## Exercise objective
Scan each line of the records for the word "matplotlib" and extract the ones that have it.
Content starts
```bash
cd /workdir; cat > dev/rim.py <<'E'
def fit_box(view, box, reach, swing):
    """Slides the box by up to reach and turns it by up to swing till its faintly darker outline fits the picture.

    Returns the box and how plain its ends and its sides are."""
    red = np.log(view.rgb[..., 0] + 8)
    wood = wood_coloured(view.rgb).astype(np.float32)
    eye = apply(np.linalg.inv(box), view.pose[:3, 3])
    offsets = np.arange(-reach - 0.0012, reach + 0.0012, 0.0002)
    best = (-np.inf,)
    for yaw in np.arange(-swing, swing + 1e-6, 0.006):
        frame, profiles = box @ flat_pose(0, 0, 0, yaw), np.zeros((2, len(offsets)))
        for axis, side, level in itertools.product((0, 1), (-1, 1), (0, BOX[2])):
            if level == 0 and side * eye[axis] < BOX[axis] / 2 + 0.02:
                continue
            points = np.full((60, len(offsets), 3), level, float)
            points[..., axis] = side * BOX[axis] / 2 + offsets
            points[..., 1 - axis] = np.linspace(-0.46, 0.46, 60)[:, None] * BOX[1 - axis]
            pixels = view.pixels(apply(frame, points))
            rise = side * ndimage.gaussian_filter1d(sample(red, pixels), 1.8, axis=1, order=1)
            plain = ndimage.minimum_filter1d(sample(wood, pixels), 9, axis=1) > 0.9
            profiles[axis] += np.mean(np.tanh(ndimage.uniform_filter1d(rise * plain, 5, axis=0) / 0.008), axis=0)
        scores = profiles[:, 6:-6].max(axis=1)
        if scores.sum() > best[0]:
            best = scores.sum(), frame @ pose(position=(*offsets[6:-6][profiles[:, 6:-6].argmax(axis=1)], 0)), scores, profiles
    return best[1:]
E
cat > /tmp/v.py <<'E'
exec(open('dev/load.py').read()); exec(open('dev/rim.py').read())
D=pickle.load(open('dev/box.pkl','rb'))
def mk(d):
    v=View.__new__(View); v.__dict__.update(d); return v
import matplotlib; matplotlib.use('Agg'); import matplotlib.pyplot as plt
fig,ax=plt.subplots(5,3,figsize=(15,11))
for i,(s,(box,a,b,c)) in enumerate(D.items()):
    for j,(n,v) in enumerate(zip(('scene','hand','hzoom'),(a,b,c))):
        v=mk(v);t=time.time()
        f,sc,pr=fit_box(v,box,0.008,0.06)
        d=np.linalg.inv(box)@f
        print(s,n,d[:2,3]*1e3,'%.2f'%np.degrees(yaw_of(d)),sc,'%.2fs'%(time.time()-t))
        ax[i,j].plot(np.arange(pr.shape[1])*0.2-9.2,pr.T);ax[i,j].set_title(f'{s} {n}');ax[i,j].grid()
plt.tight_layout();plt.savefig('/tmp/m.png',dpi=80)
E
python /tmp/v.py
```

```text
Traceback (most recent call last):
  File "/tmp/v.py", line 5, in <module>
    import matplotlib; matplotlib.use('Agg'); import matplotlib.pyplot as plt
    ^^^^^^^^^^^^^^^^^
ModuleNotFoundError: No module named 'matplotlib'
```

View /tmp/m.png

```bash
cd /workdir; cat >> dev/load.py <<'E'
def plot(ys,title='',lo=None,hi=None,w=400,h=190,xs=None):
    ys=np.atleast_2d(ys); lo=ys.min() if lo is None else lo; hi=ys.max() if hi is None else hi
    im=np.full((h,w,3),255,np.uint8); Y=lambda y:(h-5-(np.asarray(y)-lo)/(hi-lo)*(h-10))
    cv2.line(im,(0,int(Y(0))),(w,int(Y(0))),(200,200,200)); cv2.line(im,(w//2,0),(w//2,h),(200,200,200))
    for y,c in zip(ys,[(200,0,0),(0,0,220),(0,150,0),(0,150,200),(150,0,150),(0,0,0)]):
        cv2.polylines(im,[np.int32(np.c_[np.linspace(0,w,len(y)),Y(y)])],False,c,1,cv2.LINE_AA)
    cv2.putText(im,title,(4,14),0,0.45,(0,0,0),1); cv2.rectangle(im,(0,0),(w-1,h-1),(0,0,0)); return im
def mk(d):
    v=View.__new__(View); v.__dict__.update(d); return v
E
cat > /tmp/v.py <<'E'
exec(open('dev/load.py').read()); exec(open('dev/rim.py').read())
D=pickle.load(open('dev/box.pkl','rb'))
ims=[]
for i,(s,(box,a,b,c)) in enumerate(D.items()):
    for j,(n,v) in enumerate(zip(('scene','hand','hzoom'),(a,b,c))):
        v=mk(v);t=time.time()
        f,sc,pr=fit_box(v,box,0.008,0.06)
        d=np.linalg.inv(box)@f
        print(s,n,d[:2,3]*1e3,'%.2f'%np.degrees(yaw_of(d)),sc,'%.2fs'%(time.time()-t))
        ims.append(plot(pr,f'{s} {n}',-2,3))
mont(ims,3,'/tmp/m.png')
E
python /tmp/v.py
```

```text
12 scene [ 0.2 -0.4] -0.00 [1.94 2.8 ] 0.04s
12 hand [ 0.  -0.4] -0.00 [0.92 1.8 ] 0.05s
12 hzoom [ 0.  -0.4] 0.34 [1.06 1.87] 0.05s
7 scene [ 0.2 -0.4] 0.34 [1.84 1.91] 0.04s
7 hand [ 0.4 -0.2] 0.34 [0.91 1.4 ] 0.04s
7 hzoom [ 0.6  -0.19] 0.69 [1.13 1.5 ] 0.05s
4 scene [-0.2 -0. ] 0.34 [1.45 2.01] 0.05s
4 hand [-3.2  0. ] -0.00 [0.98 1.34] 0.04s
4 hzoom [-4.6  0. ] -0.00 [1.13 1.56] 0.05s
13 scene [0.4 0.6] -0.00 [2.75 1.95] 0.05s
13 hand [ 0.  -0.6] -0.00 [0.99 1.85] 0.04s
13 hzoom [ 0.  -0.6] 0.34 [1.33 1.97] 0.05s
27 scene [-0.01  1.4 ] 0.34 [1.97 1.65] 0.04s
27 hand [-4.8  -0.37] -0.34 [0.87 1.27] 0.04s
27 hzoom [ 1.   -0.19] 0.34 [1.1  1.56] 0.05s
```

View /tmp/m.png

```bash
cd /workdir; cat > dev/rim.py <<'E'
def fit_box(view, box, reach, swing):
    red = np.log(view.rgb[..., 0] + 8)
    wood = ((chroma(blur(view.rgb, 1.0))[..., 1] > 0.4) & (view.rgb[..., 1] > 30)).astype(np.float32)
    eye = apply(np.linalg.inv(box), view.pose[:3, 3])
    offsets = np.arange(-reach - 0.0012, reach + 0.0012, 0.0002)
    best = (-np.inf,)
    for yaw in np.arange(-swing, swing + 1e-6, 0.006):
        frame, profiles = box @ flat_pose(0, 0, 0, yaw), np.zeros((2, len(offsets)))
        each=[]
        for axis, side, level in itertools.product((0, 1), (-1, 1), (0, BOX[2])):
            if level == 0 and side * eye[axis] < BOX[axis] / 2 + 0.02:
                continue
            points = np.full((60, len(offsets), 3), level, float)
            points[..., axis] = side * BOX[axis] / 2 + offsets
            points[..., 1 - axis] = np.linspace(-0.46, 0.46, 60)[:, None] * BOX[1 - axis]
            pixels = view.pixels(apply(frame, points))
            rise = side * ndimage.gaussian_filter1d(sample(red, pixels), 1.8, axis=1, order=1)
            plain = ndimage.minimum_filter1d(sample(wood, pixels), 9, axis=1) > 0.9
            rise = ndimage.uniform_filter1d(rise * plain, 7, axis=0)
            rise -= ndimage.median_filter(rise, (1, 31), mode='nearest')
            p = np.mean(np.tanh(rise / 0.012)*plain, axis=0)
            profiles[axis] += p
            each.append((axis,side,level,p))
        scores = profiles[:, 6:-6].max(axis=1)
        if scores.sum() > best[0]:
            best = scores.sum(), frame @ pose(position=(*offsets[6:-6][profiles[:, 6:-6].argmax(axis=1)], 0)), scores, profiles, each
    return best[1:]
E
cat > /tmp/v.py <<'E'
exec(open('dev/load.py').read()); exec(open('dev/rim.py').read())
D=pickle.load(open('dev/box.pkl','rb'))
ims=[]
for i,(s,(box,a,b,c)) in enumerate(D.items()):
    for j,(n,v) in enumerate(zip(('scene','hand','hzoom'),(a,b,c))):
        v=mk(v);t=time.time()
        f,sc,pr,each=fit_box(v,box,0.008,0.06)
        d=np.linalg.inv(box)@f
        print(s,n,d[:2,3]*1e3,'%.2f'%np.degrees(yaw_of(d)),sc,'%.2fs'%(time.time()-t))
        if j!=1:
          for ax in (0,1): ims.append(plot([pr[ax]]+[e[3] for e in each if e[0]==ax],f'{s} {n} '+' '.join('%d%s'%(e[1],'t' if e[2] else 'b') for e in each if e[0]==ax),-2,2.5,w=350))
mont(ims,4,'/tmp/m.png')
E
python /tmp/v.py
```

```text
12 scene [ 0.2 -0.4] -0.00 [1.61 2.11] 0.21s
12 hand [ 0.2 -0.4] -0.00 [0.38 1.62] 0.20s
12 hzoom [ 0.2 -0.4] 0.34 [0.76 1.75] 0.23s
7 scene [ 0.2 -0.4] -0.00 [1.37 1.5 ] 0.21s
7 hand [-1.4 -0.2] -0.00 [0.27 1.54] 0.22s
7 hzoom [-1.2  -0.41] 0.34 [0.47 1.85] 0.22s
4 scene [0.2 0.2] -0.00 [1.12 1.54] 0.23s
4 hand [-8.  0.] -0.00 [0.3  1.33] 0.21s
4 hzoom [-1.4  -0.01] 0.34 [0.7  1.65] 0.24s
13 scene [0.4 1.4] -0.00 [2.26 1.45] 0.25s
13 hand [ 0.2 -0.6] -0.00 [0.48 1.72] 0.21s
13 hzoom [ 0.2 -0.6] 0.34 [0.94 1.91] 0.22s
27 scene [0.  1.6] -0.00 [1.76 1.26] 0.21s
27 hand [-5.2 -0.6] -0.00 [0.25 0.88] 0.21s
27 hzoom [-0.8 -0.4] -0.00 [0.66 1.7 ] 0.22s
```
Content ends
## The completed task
import matplotlib; matplotlib.use('Agg'); import matplotlib.pyplot as plt
    import matplotlib; matplotlib.use('Agg'); import matplotlib.pyplot as plt
ModuleNotFoundError: No module named 'matplotlib'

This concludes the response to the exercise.